My process was to put together a list of my preferred choices from each institution and then see what they were willing to offer. To a certain extent I seem to always work from the opposite methodology that I imagine most university-trained curators do, because I haven’t studied curatorial arts and that's not my background. Most professional curators seem to start from a narrow or specific point that they are trying to illuminate, and then gradually proceed outwards from that point to slot in artworks that will help articulate their exhibition vision.I proceed in the opposite manner by initially casting a very wide net to see how many individually interesting artworks I can capture, and then only once all those works are finally assembled together in the gallery, I decide how the exhibition will arrange itself. It's admittedly a backwards approach, but for me it is the most comfortable, and I just trust the process and trust that the end result will work out.
Now to segue into your own engagement with Detroit, how does your curatorial process mesh with your advisory work? Are there similar kinds of muscles that you’re using in both? Or how do you see them complementing each other?

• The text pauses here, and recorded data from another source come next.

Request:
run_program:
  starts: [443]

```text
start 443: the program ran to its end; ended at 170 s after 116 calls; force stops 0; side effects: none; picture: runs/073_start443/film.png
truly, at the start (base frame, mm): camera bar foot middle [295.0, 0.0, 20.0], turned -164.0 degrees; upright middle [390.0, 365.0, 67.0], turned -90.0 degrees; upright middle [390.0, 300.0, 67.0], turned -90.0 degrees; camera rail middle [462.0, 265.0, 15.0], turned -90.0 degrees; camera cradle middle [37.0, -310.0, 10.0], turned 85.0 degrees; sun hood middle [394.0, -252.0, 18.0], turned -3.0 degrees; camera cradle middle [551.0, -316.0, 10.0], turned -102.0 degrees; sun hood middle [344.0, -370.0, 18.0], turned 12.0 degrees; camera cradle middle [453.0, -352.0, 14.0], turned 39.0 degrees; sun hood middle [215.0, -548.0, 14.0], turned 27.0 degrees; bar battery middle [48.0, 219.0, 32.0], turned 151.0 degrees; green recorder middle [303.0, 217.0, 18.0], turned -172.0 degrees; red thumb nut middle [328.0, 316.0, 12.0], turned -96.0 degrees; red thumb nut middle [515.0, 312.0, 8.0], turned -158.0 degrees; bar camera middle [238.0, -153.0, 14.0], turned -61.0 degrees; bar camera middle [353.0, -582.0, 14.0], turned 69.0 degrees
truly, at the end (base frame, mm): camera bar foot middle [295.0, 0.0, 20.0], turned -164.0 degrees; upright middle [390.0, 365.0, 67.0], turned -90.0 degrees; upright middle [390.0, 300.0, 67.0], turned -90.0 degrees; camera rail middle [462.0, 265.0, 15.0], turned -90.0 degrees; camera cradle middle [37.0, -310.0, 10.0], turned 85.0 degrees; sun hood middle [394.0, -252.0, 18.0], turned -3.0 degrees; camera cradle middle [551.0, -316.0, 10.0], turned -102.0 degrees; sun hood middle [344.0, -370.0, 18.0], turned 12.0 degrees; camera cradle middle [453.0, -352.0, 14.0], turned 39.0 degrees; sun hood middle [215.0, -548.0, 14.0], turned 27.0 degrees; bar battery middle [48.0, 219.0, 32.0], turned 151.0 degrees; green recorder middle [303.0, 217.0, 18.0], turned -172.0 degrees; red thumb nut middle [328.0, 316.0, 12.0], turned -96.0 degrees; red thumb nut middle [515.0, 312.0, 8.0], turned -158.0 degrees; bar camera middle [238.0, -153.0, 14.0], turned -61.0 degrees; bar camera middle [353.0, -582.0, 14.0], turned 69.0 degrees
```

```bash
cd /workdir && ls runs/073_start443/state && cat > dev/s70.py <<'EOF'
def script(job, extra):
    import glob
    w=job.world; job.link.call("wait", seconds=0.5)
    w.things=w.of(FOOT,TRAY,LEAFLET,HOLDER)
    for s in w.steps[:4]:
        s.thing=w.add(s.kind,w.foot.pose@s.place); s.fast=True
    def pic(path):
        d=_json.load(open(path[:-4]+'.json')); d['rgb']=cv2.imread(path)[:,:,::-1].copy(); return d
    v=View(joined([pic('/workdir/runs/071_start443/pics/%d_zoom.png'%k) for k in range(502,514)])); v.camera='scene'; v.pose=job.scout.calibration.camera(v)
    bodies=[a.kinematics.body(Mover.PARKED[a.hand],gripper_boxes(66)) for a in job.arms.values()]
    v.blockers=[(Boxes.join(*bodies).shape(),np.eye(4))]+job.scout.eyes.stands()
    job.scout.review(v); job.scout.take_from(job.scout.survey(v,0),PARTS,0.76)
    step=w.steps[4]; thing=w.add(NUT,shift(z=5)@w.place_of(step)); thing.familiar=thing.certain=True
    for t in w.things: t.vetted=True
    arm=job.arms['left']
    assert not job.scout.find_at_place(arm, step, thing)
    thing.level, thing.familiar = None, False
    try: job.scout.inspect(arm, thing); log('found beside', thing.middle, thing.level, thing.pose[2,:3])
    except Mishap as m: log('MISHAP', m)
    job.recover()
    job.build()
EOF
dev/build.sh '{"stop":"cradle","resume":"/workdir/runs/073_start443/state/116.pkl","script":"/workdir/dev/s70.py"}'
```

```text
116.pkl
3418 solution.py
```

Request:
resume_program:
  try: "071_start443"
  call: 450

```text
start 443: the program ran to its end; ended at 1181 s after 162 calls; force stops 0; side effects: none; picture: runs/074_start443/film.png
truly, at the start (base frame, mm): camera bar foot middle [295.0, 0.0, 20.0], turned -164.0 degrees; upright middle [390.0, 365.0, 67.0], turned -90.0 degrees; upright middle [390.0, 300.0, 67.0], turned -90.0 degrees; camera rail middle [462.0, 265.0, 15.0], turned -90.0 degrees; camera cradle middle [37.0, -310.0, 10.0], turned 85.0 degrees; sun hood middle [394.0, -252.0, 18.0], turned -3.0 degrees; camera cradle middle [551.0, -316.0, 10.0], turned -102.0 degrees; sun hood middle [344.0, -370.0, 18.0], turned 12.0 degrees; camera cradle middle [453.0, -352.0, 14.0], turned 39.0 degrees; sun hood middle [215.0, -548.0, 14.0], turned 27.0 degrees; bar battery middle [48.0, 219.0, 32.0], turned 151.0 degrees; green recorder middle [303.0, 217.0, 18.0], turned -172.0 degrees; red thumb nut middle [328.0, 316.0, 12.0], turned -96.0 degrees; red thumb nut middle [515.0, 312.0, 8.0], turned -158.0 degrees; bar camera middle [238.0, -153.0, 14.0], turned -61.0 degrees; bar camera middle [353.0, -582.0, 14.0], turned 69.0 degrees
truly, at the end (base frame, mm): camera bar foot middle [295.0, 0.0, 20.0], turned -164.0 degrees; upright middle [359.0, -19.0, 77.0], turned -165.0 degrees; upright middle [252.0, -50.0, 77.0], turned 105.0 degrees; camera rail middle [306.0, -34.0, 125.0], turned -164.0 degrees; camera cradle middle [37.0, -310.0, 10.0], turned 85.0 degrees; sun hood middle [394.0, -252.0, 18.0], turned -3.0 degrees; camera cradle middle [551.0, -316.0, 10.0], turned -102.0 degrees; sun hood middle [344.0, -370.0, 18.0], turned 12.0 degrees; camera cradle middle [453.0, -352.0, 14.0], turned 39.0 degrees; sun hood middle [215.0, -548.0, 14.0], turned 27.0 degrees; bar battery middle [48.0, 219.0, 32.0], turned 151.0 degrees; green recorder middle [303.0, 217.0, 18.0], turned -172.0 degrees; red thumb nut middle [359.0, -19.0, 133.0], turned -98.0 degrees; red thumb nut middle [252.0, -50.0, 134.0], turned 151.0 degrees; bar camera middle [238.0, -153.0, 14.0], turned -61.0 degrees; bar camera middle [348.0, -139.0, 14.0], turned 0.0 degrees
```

It would be foolish to declare that a ‘Chinese wall’ exists between my public curatorial exhibitions and my private advisory work, because at the end of the day I’m the same person, so of course there's going to be some kind of relationship. But I can draw a clear line between the advisory work I do for private clients and the curatorial work I do for public gallery exhibitions such as this.
Publicly curated gallery exhibitions such as “Another Look At Detroit (Part 1 and 2)” have no transactional component. When I curate a public exhibition, I’m trying to make it as lively an experience as I possibly can. I understand that public galleries are primarily transactional, since they're for-profit entities, but I’m sure if you talk to any of the galleries that I’ve curated for, whether it's Marianne Boesky or Marlborough or Curator's Office in Washington, D.C., or Sprüth Magers in Berlin and London, any or all of them will probably shake their heads and say, “Yes, we like working with Todd, but from a transactional perspective his curated exhibitions may not be the most financially redeeming.”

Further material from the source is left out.